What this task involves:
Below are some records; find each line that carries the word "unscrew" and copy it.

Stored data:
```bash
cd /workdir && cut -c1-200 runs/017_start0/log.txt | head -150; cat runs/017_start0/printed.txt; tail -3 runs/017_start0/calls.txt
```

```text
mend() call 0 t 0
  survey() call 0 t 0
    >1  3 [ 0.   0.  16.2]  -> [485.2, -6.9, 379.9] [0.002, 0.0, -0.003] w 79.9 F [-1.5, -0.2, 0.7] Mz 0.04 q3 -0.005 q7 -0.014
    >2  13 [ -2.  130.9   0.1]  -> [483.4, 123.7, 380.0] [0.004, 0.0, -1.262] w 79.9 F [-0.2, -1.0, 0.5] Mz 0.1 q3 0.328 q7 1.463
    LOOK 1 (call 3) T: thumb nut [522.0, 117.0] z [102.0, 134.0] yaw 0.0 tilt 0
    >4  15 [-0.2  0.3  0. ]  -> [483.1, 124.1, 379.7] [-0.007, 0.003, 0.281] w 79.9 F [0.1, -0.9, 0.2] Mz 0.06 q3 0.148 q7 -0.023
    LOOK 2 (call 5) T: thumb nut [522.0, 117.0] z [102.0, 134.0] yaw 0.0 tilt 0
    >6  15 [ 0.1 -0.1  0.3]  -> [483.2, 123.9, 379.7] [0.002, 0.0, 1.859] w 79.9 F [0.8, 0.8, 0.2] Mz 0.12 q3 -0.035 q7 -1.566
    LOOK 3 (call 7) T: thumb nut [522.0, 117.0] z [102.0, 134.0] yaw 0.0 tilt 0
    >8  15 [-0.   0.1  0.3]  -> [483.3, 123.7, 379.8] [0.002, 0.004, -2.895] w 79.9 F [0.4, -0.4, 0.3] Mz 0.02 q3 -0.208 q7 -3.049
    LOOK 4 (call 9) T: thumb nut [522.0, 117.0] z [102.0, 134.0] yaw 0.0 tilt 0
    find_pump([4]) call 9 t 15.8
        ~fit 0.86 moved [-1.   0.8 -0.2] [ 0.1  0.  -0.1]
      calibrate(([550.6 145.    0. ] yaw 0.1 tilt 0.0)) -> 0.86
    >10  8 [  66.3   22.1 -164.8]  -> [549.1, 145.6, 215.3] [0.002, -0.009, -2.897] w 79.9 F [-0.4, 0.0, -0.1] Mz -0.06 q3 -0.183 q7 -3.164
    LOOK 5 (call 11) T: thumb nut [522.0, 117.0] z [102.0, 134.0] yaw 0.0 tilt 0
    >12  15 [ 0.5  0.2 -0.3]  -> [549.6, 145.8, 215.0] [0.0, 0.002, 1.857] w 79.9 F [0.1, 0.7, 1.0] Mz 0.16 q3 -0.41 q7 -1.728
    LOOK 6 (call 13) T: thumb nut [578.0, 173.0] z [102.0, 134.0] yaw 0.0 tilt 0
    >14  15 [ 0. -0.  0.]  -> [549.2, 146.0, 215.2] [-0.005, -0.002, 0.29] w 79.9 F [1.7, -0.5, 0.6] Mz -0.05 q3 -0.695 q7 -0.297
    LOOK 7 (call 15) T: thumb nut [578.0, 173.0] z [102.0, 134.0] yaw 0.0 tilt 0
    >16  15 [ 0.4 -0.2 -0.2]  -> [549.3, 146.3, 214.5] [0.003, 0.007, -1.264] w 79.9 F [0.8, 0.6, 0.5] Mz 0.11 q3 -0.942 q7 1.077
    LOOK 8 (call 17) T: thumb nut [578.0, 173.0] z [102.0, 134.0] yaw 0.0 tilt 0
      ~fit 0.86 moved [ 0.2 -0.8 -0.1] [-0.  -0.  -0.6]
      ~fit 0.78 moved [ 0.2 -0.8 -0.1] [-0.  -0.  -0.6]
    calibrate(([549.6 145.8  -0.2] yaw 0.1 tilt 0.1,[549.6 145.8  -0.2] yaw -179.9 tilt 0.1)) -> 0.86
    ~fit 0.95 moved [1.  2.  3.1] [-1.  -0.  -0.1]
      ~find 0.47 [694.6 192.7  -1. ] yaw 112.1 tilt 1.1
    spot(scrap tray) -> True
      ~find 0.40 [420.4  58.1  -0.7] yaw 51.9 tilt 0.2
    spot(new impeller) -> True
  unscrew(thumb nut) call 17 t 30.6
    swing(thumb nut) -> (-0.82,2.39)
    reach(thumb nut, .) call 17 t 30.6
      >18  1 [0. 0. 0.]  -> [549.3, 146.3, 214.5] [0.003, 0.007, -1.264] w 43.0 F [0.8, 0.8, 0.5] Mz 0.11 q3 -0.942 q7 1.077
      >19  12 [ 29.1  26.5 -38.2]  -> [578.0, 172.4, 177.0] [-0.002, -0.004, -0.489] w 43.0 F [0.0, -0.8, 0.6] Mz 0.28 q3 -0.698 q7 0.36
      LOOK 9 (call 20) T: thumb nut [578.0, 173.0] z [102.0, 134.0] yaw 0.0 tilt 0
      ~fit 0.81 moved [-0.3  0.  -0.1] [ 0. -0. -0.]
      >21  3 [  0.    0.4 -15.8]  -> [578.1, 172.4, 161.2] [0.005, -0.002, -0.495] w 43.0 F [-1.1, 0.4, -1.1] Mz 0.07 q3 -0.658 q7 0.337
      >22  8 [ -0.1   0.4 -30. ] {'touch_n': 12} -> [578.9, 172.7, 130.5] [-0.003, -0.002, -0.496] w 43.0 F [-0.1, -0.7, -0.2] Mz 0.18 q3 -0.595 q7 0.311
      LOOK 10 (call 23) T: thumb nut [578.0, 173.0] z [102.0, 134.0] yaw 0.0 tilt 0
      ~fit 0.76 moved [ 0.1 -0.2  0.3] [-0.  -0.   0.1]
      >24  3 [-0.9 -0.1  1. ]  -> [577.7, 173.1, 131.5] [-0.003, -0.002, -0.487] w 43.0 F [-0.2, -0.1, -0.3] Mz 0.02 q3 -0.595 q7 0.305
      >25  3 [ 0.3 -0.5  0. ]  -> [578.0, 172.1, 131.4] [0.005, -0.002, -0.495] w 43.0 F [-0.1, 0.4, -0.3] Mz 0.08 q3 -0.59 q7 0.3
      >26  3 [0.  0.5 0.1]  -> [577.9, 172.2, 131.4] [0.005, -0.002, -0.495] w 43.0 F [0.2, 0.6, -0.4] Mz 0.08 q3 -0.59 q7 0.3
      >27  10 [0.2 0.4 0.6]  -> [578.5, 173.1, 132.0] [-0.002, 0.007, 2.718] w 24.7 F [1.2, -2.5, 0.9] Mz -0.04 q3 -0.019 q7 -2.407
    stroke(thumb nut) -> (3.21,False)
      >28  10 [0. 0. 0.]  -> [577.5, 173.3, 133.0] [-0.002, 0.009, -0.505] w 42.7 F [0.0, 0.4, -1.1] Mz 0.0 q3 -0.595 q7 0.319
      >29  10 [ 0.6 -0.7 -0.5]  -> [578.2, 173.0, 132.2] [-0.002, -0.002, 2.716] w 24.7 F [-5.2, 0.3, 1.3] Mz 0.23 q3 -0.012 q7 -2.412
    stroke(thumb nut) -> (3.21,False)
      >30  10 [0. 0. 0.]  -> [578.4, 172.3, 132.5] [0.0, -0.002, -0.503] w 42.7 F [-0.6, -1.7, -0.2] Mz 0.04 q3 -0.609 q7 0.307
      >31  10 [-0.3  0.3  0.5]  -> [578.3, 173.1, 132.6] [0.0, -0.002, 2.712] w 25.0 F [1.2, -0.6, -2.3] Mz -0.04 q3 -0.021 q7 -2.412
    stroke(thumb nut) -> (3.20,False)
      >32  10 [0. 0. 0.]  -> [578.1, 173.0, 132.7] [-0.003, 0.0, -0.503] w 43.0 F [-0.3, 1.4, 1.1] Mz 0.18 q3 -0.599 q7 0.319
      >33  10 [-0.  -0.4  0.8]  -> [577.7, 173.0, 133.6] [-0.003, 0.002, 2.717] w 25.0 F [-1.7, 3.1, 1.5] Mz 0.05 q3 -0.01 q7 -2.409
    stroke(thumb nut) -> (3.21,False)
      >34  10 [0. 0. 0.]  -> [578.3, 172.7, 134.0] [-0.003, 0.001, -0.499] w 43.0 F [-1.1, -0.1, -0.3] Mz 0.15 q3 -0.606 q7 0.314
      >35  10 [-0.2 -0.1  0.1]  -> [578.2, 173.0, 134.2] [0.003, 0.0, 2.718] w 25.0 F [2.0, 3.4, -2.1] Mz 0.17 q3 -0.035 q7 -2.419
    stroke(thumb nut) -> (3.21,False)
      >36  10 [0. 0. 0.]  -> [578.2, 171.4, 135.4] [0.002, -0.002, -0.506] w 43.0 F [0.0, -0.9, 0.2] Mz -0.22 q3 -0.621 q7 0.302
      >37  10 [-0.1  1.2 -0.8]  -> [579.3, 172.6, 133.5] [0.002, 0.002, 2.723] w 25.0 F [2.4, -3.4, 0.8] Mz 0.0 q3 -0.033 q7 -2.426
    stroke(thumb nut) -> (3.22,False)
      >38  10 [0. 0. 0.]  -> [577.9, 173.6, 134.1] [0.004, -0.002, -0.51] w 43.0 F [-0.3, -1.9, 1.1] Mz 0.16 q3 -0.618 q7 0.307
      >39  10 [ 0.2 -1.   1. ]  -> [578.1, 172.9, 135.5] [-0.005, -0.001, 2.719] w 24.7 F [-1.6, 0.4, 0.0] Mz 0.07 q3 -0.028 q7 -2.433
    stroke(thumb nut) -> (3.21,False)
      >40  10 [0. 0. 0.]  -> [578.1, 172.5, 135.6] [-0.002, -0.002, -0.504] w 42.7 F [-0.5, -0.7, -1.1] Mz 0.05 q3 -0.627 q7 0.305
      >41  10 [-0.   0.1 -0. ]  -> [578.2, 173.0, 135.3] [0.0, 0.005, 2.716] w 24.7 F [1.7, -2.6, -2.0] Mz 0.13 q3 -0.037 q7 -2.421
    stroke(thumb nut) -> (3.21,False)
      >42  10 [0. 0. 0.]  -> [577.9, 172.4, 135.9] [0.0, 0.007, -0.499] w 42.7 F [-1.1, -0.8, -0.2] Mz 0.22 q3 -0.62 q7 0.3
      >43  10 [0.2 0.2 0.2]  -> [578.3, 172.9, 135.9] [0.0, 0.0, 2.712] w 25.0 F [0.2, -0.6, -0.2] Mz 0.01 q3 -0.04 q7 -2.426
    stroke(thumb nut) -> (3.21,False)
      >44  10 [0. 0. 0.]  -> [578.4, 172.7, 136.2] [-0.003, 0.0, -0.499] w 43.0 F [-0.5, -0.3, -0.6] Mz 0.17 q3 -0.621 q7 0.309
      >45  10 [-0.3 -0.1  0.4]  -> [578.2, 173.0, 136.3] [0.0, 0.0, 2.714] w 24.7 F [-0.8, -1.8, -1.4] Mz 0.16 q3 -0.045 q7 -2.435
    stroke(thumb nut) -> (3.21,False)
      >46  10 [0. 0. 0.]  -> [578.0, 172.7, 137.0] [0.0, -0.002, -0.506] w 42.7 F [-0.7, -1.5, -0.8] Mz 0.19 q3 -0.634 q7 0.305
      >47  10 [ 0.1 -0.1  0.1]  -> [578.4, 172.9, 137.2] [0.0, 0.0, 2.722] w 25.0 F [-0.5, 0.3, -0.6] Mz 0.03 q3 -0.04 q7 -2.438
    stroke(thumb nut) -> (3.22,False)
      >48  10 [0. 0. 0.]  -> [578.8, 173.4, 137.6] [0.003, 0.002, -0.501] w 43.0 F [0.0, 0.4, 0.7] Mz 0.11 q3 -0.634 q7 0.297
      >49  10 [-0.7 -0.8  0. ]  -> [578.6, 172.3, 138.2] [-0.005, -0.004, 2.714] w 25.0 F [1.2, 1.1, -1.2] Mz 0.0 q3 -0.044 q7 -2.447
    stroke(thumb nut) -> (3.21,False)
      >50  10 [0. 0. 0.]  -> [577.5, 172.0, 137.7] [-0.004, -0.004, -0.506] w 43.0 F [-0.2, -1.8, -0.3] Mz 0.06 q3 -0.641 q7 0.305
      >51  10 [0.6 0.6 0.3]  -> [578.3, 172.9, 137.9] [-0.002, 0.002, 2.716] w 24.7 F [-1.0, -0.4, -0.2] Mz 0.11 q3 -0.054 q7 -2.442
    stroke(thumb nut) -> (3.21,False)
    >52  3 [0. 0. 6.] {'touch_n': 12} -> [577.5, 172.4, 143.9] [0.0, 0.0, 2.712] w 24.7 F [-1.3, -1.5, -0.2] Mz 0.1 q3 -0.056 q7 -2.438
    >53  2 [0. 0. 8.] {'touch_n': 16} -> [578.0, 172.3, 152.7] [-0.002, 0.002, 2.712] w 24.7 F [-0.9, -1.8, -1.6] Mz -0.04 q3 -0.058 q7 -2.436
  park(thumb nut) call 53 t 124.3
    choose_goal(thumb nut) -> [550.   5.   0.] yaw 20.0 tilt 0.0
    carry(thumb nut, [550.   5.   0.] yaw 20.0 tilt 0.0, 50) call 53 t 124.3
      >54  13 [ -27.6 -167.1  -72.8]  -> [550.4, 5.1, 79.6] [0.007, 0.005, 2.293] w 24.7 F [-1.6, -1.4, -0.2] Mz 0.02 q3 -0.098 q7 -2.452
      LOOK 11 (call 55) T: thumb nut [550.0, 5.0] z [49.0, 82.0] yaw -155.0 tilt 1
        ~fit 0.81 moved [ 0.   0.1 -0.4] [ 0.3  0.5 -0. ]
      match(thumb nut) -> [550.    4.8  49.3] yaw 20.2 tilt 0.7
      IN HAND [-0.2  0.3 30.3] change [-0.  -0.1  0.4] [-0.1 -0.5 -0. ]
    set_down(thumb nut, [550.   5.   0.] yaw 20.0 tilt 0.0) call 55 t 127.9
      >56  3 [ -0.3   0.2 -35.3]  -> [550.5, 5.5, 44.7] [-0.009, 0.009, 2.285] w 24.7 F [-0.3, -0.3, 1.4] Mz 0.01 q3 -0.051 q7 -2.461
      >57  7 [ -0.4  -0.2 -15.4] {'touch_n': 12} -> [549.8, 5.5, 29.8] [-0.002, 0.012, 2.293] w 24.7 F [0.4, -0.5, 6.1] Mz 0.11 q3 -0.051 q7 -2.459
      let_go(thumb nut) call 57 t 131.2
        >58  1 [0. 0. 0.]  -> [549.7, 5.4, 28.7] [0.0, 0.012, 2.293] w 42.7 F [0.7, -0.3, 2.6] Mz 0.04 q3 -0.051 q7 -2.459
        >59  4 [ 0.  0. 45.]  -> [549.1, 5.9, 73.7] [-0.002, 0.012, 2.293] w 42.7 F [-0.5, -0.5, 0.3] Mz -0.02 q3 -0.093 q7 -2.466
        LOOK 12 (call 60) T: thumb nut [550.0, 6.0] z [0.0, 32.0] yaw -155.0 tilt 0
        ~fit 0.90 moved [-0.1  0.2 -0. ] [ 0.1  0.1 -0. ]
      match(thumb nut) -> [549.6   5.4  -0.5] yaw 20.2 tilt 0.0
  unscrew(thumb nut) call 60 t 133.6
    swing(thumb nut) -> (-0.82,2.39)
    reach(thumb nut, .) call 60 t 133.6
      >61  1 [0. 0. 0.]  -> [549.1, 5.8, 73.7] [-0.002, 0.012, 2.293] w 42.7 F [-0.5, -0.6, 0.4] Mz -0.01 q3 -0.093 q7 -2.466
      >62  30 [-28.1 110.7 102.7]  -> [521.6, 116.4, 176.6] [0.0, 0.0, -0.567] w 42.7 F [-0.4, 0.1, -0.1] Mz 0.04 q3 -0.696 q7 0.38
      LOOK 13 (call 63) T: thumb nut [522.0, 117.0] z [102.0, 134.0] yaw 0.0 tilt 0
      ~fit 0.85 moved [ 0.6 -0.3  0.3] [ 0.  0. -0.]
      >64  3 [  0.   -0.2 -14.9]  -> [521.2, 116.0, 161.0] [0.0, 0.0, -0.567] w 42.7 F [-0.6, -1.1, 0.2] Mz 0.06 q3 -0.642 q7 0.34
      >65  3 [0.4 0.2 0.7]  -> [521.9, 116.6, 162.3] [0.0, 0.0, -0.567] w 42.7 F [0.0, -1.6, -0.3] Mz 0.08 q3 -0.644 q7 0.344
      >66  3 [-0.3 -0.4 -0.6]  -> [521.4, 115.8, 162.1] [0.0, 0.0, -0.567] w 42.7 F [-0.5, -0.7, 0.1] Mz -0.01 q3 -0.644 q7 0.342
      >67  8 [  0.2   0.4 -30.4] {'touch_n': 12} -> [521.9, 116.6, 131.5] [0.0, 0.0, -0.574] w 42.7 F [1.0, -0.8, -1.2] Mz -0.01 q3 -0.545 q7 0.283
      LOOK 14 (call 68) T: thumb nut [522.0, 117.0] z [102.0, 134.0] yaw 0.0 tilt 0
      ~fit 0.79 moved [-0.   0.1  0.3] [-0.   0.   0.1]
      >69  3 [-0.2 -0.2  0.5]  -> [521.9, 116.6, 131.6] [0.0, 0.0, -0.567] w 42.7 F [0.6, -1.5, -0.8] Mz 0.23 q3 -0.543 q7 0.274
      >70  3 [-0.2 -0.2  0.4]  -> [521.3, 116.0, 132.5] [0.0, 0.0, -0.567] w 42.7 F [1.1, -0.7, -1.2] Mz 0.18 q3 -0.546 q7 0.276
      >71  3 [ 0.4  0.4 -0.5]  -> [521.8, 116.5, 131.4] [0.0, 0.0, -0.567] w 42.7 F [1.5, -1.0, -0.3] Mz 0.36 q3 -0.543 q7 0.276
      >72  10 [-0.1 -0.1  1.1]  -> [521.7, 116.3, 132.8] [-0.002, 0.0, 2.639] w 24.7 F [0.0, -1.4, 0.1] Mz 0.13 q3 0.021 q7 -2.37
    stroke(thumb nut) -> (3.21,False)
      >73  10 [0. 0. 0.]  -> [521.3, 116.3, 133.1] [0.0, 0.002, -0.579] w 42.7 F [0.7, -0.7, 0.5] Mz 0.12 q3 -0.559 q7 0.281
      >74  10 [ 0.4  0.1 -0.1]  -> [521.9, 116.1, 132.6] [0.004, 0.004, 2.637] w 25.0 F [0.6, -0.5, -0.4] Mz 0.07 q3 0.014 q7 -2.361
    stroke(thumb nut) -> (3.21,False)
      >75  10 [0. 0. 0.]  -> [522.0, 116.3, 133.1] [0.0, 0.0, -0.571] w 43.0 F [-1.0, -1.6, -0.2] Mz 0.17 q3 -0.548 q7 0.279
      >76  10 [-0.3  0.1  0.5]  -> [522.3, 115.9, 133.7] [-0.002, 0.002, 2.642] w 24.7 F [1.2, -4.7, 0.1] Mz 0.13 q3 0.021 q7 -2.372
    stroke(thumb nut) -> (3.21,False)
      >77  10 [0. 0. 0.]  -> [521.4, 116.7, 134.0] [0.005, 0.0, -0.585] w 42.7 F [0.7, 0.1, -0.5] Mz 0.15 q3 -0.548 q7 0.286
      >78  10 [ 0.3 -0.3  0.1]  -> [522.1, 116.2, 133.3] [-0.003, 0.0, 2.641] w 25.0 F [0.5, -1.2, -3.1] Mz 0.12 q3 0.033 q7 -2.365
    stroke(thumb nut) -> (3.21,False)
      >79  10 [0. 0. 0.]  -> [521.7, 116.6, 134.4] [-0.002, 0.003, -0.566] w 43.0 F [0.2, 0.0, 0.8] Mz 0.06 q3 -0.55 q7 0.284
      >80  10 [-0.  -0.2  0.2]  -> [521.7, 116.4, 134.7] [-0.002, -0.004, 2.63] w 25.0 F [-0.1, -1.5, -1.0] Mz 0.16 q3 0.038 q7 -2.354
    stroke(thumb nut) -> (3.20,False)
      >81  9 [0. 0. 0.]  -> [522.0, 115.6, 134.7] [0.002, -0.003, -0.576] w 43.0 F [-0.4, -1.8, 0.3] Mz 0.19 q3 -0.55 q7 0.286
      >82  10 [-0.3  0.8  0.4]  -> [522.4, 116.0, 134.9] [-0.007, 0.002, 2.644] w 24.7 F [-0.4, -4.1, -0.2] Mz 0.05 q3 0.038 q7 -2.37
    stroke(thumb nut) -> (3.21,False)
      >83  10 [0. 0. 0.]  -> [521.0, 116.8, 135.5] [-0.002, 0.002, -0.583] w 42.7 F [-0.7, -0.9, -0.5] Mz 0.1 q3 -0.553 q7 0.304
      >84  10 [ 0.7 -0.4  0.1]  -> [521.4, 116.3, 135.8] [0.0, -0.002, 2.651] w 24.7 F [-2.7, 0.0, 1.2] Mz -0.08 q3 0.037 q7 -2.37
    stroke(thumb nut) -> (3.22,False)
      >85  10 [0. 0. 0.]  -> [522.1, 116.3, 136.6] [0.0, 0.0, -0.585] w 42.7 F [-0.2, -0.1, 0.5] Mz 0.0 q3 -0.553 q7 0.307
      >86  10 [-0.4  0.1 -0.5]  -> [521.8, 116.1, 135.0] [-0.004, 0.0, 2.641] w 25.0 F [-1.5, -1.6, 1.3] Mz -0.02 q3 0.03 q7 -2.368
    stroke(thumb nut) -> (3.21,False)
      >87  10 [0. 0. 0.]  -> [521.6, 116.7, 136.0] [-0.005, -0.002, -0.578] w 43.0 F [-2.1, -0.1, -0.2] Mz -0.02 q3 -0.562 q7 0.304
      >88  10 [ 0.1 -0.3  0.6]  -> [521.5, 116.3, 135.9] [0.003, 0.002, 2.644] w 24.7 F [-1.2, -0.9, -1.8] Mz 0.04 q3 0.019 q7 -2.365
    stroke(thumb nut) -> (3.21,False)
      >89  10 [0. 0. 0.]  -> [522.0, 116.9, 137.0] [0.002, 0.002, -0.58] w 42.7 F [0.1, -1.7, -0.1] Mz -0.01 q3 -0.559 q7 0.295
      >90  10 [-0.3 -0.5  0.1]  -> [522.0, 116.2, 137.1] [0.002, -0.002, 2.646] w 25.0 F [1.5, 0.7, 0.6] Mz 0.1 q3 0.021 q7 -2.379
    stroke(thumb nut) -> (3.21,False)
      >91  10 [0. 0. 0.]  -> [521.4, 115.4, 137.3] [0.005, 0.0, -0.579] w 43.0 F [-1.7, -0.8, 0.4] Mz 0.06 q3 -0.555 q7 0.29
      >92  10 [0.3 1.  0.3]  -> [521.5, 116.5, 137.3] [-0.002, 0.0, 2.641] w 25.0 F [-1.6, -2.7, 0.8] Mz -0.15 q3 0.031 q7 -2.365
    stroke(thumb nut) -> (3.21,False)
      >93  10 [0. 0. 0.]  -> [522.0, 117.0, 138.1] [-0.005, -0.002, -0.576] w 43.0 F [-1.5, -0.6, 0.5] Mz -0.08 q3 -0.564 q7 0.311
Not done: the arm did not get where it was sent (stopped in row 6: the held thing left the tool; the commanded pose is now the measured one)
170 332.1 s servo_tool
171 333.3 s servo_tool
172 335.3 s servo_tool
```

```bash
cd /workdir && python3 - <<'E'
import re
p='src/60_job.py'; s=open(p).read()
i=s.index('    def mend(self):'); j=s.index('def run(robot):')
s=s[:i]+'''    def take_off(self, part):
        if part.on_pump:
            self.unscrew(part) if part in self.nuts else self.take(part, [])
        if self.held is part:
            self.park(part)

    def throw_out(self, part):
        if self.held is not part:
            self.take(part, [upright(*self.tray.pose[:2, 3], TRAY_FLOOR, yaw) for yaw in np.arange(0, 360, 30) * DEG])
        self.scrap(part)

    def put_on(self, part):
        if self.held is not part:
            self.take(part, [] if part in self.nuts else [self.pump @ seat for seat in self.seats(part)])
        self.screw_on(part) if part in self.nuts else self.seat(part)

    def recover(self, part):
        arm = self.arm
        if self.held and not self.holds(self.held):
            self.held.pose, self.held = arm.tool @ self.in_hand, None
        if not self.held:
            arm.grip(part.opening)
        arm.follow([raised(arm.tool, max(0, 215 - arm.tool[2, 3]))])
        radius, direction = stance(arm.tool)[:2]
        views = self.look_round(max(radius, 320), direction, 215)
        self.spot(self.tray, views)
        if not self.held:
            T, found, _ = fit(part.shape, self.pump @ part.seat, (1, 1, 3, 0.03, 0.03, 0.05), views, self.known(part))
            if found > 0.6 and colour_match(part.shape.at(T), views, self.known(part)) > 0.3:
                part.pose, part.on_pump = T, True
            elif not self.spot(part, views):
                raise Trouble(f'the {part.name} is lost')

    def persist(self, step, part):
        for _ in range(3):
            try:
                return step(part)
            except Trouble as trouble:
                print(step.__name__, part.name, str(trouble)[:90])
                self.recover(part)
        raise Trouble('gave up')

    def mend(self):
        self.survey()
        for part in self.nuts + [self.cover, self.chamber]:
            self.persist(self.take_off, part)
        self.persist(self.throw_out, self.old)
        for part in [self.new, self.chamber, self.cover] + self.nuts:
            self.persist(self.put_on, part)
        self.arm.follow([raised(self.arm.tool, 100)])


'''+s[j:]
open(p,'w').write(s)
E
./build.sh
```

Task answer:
  unscrew(thumb nut) call 17 t 30.6
  unscrew(thumb nut) call 60 t 133.6
            self.unscrew(part) if part in self.nuts else self.take(part, [])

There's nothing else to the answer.